National champion WCHA, champion WCHA Tournament, champion 1962 NCAA Tournament, champion
- Conference: 1st WCHA
- Home ice: Dee Stadium

Record
- Overall: 29–3–0
- Conference: 17–3–0
- Home: 15–1–0
- Road: 10–2–0
- Neutral: 4–0–0

Coaches and captains
- Head coach: John MacInnes
- Assistant coaches: Bill Lucier
- Captain: Jerry Sullivan
- Alternate captain(s): Elov Seger Henry Åkervall

= 1961–62 Michigan Tech Huskies men's ice hockey season =

The 1961–62 Michigan Tech Huskies men's ice hockey team represented Michigan Tech University in college ice hockey. In its 6th year under head coach John MacInnes the team compiled a 29–3–0 record and reached the NCAA tournament for the third time in its history. The Huskies defeated Clarkson 7–1 in the championship game at the Utica Memorial Auditorium in Utica, New York.

==Season==
After barely losing to Denver in the 1960 championship game, Michigan Tech took a step back in 1960–61, barely finishing above .500 and being embarrassed by the Pioneers in the WCHA tournament. The start of the 1961–62 campaign didn't fare much better as the Huskies dropped both games at Michigan, with each sophomore goaltender losing their first career start. The team then had to head home to welcome the defending national champions but, fortunately for MTU, Denver had lost many players to graduation over the summer and was not nearly as strong. They were still good enough to put up 7 goals in the first game against Tech but the Huskies were able to post 8 of their own and get their first win of the season. That victory seemed to settle Michigan Tech because in the following game they were able to handle the Pioneers and win in a much more convincing fashion, 8–2.

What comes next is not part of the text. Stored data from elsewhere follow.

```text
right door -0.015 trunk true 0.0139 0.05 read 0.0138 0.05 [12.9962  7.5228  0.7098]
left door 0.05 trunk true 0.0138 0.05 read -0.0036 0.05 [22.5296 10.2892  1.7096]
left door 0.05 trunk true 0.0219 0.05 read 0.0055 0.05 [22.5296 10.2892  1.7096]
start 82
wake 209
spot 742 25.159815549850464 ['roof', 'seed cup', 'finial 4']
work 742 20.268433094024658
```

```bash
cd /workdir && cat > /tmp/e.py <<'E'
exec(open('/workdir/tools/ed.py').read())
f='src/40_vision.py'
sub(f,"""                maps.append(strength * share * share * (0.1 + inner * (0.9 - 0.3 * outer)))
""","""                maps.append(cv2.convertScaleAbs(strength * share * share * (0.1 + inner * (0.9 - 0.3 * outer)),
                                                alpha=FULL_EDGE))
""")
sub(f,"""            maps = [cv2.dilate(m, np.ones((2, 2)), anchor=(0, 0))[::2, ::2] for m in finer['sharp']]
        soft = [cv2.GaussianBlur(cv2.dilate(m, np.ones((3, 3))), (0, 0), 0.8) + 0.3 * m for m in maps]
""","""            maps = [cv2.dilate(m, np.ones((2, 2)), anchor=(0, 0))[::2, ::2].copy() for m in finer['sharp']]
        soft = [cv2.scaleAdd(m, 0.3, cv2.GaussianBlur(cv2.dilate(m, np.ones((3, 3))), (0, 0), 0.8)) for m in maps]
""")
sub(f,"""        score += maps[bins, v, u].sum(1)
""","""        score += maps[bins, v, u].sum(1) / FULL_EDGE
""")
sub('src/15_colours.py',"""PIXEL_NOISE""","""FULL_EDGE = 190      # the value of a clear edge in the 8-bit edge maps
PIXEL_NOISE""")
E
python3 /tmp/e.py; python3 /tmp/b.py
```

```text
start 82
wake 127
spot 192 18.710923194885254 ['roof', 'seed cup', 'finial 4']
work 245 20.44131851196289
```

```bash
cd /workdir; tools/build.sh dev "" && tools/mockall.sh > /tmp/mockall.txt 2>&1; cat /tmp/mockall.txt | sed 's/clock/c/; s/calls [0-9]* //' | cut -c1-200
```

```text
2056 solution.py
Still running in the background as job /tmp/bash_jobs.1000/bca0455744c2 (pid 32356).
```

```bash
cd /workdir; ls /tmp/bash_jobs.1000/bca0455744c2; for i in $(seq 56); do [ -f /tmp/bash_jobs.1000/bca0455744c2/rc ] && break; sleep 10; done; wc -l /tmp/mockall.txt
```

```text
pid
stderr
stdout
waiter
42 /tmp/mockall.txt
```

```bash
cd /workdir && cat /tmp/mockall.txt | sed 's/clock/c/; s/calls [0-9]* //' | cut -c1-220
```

Michigan Tech would host Toronto before the winter break then head to Colorado for a tough series against Denver and Colorado College where they would play 4 games in 5 days. Tech opened with two wins at CC (who would finish the season without a single victory) and after a comfortable 8–4 win in the first game at Denver they scratched out a 5–4 win in overtime to build their record to 8–2. Tech had a short three-day break that allowed them to head home where they would host first-place Michigan. The Huskies handed UM their first loss of the season with 4–2 victory, and just when it looked like Tech could pull into the lead, the Wolverines returned the favor with their own 4–2 win in the second game. This not only dropped MTU to 7-3 in the conference, but, with no further games against the powerful Wolverines, MTU would need help to finish atop the WCHA.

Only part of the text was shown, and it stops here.